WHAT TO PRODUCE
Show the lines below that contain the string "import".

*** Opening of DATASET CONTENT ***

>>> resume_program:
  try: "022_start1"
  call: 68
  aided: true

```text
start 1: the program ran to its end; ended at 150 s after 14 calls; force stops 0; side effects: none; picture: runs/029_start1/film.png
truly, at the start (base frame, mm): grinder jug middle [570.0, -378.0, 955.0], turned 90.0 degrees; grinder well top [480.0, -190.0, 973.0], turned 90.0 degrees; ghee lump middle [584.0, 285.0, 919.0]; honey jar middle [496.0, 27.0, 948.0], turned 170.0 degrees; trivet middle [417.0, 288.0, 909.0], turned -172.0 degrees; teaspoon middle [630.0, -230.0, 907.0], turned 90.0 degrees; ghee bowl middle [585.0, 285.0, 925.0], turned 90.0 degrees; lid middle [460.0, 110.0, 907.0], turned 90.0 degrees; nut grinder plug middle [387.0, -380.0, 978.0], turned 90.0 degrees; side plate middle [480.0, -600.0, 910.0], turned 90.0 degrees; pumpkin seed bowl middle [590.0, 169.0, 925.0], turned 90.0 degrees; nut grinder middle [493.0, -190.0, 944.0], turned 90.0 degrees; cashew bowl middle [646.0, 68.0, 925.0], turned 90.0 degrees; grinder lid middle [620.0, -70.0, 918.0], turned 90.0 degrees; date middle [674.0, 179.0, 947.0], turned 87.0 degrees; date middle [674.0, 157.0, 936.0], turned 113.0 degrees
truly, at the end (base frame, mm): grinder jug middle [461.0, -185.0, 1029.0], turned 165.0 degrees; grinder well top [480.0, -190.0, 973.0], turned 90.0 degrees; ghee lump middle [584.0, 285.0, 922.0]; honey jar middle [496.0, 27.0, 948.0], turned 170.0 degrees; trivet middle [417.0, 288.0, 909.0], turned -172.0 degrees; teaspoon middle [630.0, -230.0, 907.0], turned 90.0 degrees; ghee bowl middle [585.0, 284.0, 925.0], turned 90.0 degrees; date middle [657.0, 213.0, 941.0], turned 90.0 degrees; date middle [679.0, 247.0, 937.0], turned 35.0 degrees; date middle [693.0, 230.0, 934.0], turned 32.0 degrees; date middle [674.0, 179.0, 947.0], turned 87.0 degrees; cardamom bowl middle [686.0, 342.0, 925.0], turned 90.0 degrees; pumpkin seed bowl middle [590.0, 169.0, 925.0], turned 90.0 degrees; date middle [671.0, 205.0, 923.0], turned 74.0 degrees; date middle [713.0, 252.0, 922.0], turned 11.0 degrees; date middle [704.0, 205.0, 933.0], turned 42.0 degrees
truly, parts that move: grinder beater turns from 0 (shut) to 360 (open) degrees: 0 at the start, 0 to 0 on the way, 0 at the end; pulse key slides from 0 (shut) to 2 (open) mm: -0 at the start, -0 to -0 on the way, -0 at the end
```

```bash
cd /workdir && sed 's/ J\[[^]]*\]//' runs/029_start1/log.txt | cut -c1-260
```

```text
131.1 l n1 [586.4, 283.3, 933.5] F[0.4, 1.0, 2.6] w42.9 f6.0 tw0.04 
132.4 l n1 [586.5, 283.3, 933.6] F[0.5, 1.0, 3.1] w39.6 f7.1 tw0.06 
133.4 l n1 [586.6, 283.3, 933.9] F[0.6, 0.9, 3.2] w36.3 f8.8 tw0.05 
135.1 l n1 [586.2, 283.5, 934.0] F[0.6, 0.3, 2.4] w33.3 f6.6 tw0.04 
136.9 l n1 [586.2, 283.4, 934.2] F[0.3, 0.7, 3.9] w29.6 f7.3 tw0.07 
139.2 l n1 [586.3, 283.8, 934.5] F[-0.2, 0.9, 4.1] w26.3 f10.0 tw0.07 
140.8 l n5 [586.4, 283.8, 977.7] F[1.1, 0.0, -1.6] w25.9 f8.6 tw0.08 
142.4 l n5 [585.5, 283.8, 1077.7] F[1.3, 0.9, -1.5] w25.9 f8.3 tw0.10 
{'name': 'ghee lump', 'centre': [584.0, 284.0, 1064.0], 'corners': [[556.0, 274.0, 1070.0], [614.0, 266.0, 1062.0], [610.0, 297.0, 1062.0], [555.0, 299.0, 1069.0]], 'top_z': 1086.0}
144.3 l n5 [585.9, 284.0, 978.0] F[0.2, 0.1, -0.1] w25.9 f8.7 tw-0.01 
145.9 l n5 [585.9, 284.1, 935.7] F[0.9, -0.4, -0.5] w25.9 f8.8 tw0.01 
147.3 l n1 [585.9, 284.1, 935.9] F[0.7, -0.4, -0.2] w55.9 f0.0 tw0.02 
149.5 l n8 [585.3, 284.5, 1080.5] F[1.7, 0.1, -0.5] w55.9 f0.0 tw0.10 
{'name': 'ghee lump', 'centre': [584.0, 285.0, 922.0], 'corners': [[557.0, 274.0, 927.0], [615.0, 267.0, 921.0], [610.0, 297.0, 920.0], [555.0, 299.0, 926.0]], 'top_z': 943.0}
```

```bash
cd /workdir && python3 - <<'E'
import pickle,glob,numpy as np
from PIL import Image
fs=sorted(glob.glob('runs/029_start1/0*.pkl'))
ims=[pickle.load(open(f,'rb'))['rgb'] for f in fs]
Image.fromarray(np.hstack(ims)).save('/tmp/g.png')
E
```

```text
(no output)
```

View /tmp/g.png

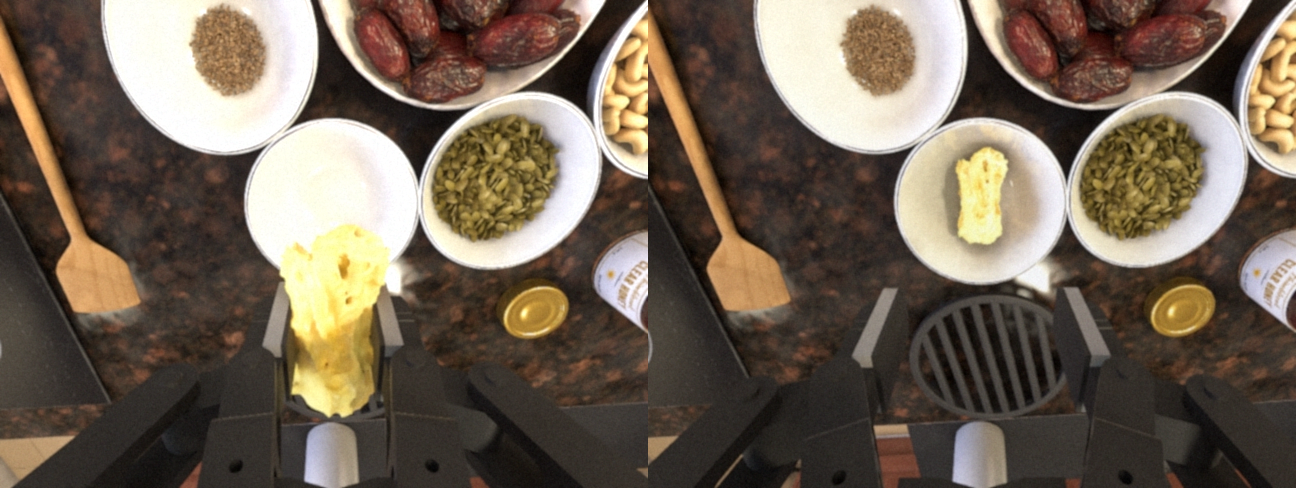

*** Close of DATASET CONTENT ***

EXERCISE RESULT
import pickle,glob,numpy as np
from PIL import Image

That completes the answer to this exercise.